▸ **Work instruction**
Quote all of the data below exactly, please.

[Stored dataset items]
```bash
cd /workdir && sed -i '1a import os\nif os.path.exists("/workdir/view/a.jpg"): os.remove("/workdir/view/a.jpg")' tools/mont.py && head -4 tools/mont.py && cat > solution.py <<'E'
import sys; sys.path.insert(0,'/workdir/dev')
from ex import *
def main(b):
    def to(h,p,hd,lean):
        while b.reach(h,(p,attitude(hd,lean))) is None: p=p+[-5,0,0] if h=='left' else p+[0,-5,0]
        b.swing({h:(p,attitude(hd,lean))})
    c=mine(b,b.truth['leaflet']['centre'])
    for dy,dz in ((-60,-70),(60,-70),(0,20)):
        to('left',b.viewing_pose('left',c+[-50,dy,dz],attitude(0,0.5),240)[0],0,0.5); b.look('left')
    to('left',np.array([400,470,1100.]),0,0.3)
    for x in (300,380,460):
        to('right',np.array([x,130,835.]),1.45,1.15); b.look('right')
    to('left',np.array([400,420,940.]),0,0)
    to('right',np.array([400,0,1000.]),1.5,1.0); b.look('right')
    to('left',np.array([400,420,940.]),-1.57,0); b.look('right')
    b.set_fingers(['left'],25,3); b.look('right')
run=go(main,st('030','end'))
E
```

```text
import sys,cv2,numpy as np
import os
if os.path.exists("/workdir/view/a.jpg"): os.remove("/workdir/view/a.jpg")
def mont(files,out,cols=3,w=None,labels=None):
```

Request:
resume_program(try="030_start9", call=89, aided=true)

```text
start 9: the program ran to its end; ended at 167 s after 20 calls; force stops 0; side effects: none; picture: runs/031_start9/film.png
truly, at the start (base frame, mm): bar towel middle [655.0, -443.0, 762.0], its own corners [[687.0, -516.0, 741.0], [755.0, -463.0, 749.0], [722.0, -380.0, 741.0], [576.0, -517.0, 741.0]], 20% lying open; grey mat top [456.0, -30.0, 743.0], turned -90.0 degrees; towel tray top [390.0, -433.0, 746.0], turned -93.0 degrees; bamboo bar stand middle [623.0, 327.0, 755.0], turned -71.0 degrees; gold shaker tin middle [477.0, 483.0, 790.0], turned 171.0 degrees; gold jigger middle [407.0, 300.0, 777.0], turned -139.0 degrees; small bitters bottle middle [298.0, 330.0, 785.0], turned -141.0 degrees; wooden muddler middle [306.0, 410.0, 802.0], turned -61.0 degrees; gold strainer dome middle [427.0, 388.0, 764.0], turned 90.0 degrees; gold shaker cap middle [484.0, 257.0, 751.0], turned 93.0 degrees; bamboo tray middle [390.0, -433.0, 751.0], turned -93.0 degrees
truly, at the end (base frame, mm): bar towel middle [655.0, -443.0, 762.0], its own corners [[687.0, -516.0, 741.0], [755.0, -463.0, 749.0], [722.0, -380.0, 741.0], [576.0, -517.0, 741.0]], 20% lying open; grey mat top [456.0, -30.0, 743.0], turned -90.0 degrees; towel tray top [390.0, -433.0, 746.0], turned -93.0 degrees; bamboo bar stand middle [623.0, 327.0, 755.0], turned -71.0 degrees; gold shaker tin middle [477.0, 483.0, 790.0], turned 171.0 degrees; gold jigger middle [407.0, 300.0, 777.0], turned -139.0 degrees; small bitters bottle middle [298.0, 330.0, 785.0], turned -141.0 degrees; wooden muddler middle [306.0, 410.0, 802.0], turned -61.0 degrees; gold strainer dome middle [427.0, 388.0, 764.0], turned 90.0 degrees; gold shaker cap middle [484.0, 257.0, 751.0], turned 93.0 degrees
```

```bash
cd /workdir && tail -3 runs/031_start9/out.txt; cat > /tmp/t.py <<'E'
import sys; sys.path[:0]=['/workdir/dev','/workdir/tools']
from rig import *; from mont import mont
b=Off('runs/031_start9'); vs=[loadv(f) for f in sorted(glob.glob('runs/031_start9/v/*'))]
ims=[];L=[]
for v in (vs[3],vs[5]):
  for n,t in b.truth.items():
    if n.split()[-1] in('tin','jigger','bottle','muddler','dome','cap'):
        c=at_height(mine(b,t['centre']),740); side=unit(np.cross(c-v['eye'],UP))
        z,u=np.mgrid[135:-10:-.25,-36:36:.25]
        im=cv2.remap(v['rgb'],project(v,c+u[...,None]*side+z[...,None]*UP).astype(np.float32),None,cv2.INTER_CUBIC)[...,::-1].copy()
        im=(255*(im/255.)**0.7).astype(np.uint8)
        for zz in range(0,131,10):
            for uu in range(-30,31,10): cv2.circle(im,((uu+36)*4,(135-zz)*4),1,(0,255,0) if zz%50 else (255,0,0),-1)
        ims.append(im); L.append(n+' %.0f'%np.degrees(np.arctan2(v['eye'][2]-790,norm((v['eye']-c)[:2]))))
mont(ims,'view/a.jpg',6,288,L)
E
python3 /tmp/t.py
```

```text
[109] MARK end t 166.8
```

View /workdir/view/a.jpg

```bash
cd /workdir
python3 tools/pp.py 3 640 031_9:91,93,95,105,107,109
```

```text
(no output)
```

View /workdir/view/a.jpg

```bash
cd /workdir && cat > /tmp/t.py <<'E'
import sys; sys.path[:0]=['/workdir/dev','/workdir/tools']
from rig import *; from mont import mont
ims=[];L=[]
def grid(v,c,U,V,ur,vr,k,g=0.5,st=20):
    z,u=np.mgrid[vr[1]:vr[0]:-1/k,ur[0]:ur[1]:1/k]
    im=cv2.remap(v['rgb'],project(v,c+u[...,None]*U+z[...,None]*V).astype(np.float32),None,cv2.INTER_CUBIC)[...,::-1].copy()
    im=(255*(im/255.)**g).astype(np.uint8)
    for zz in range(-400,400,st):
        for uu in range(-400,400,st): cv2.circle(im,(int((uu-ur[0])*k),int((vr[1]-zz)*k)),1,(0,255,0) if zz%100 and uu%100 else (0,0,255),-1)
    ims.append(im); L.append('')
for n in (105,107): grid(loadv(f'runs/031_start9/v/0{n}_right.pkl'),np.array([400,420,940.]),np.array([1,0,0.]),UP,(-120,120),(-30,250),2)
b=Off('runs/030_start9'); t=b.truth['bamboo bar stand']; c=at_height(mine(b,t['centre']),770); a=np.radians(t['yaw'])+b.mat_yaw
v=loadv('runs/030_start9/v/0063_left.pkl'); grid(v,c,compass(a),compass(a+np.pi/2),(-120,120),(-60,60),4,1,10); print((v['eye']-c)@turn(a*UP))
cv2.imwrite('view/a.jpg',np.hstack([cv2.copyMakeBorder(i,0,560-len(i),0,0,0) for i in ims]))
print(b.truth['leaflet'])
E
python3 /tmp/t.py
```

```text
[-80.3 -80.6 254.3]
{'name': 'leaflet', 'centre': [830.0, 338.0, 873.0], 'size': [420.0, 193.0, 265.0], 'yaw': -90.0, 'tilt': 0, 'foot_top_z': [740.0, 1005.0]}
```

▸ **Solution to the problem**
```bash
cd /workdir && sed -i '1a import os\nif os.path.exists("/workdir/view/a.jpg"): os.remove("/workdir/view/a.jpg")' tools/mont.py && head -4 tools/mont.py && cat > solution.py <<'E'
import sys; sys.path.insert(0,'/workdir/dev')
from ex import *
def main(b):
    def to(h,p,hd,lean):
        while b.reach(h,(p,attitude(hd,lean))) is None: p=p+[-5,0,0] if h=='left' else p+[0,-5,0]
        b.swing({h:(p,attitude(hd,lean))})
    c=mine(b,b.truth['leaflet']['centre'])
    for dy,dz in ((-60,-70),(60,-70),(0,20)):
        to('left',b.viewing_pose('left',c+[-50,dy,dz],attitude(0,0.5),240)[0],0,0.5); b.look('left')
    to('left',np.array([400,470,1100.]),0,0.3)
    for x in (300,380,460):
        to('right',np.array([x,130,835.]),1.45,1.15); b.look('right')
    to('left',np.array([400,420,940.]),0,0)
    to('right',np.array([400,0,1000.]),1.5,1.0); b.look('right')
    to('left',np.array([400,420,940.]),-1.57,0); b.look('right')
    b.set_fingers(['left'],25,3); b.look('right')
run=go(main,st('030','end'))
E
```

```text
import sys,cv2,numpy as np
import os
if os.path.exists("/workdir/view/a.jpg"): os.remove("/workdir/view/a.jpg")
def mont(files,out,cols=3,w=None,labels=None):
```

Request:
resume_program(try="030_start9", call=89, aided=true)

```text
start 9: the program ran to its end; ended at 167 s after 20 calls; force stops 0; side effects: none; picture: runs/031_start9/film.png
truly, at the start (base frame, mm): bar towel middle [655.0, -443.0, 762.0], its own corners [[687.0, -516.0, 741.0], [755.0, -463.0, 749.0], [722.0, -380.0, 741.0], [576.0, -517.0, 741.0]], 20% lying open; grey mat top [456.0, -30.0, 743.0], turned -90.0 degrees; towel tray top [390.0, -433.0, 746.0], turned -93.0 degrees; bamboo bar stand middle [623.0, 327.0, 755.0], turned -71.0 degrees; gold shaker tin middle [477.0, 483.0, 790.0], turned 171.0 degrees; gold jigger middle [407.0, 300.0, 777.0], turned -139.0 degrees; small bitters bottle middle [298.0, 330.0, 785.0], turned -141.0 degrees; wooden muddler middle [306.0, 410.0, 802.0], turned -61.0 degrees; gold strainer dome middle [427.0, 388.0, 764.0], turned 90.0 degrees; gold shaker cap middle [484.0, 257.0, 751.0], turned 93.0 degrees; bamboo tray middle [390.0, -433.0, 751.0], turned -93.0 degrees
truly, at the end (base frame, mm): bar towel middle [655.0, -443.0, 762.0], its own corners [[687.0, -516.0, 741.0], [755.0, -463.0, 749.0], [722.0, -380.0, 741.0], [576.0, -517.0, 741.0]], 20% lying open; grey mat top [456.0, -30.0, 743.0], turned -90.0 degrees; towel tray top [390.0, -433.0, 746.0], turned -93.0 degrees; bamboo bar stand middle [623.0, 327.0, 755.0], turned -71.0 degrees; gold shaker tin middle [477.0, 483.0, 790.0], turned 171.0 degrees; gold jigger middle [407.0, 300.0, 777.0], turned -139.0 degrees; small bitters bottle middle [298.0, 330.0, 785.0], turned -141.0 degrees; wooden muddler middle [306.0, 410.0, 802.0], turned -61.0 degrees; gold strainer dome middle [427.0, 388.0, 764.0], turned 90.0 degrees; gold shaker cap middle [484.0, 257.0, 751.0], turned 93.0 degrees
```

```bash
cd /workdir && tail -3 runs/031_start9/out.txt; cat > /tmp/t.py <<'E'
import sys; sys.path[:0]=['/workdir/dev','/workdir/tools']
from rig import *; from mont import mont
b=Off('runs/031_start9'); vs=[loadv(f) for f in sorted(glob.glob('runs/031_start9/v/*'))]
ims=[];L=[]
for v in (vs[3],vs[5]):
  for n,t in b.truth.items():
    if n.split()[-1] in('tin','jigger','bottle','muddler','dome','cap'):
        c=at_height(mine(b,t['centre']),740); side=unit(np.cross(c-v['eye'],UP))
        z,u=np.mgrid[135:-10:-.25,-36:36:.25]
        im=cv2.remap(v['rgb'],project(v,c+u[...,None]*side+z[...,None]*UP).astype(np.float32),None,cv2.INTER_CUBIC)[...,::-1].copy()
        im=(255*(im/255.)**0.7).astype(np.uint8)
        for zz in range(0,131,10):
            for uu in range(-30,31,10): cv2.circle(im,((uu+36)*4,(135-zz)*4),1,(0,255,0) if zz%50 else (255,0,0),-1)
        ims.append(im); L.append(n+' %.0f'%np.degrees(np.arctan2(v['eye'][2]-790,norm((v['eye']-c)[:2]))))
mont(ims,'view/a.jpg',6,288,L)
E
python3 /tmp/t.py
```

```text
[109] MARK end t 166.8
```

View /workdir/view/a.jpg

```bash
cd /workdir
python3 tools/pp.py 3 640 031_9:91,93,95,105,107,109
```

```text
(no output)
```

View /workdir/view/a.jpg

```bash
cd /workdir && cat > /tmp/t.py <<'E'
import sys; sys.path[:0]=['/workdir/dev','/workdir/tools']
from rig import *; from mont import mont
ims=[];L=[]
def grid(v,c,U,V,ur,vr,k,g=0.5,st=20):
    z,u=np.mgrid[vr[1]:vr[0]:-1/k,ur[0]:ur[1]:1/k]
    im=cv2.remap(v['rgb'],project(v,c+u[...,None]*U+z[...,None]*V).astype(np.float32),None,cv2.INTER_CUBIC)[...,::-1].copy()
    im=(255*(im/255.)**g).astype(np.uint8)
    for zz in range(-400,400,st):
        for uu in range(-400,400,st): cv2.circle(im,(int((uu-ur[0])*k),int((vr[1]-zz)*k)),1,(0,255,0) if zz%100 and uu%100 else (0,0,255),-1)
    ims.append(im); L.append('')
for n in (105,107): grid(loadv(f'runs/031_start9/v/0{n}_right.pkl'),np.array([400,420,940.]),np.array([1,0,0.]),UP,(-120,120),(-30,250),2)
b=Off('runs/030_start9'); t=b.truth['bamboo bar stand']; c=at_height(mine(b,t['centre']),770); a=np.radians(t['yaw'])+b.mat_yaw
v=loadv('runs/030_start9/v/0063_left.pkl'); grid(v,c,compass(a),compass(a+np.pi/2),(-120,120),(-60,60),4,1,10); print((v['eye']-c)@turn(a*UP))
cv2.imwrite('view/a.jpg',np.hstack([cv2.copyMakeBorder(i,0,560-len(i),0,0,0) for i in ims]))
print(b.truth['leaflet'])
E
python3 /tmp/t.py
```

```text
[-80.3 -80.6 254.3]
{'name': 'leaflet', 'centre': [830.0, 338.0, 873.0], 'size': [420.0, 193.0, 265.0], 'yaw': -90.0, 'tilt': 0, 'foot_top_z': [740.0, 1005.0]}
```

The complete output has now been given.